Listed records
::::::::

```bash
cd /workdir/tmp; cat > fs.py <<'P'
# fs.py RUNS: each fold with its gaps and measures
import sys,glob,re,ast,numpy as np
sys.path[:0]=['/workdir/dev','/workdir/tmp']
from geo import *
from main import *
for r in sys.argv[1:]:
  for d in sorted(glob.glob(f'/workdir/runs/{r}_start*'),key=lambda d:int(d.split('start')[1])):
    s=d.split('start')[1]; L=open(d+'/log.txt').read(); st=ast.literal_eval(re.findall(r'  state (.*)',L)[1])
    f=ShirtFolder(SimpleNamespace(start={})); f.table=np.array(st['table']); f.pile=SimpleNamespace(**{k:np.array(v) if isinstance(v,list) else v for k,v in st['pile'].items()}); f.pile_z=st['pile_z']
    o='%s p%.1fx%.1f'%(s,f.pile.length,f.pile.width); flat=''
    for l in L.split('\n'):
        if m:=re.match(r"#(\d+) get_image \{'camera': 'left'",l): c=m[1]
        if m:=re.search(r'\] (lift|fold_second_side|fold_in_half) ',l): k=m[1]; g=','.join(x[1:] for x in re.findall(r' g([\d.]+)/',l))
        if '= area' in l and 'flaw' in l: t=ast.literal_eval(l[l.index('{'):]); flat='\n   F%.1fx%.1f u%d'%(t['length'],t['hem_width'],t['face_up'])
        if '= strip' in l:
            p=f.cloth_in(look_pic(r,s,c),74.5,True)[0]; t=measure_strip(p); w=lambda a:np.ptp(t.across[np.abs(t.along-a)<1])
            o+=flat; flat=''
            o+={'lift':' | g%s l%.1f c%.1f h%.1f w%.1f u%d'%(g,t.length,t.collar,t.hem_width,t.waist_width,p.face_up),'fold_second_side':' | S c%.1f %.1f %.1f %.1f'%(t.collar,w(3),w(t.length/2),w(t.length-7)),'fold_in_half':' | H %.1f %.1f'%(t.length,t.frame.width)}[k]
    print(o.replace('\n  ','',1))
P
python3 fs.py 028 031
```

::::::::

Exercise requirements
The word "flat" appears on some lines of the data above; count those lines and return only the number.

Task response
3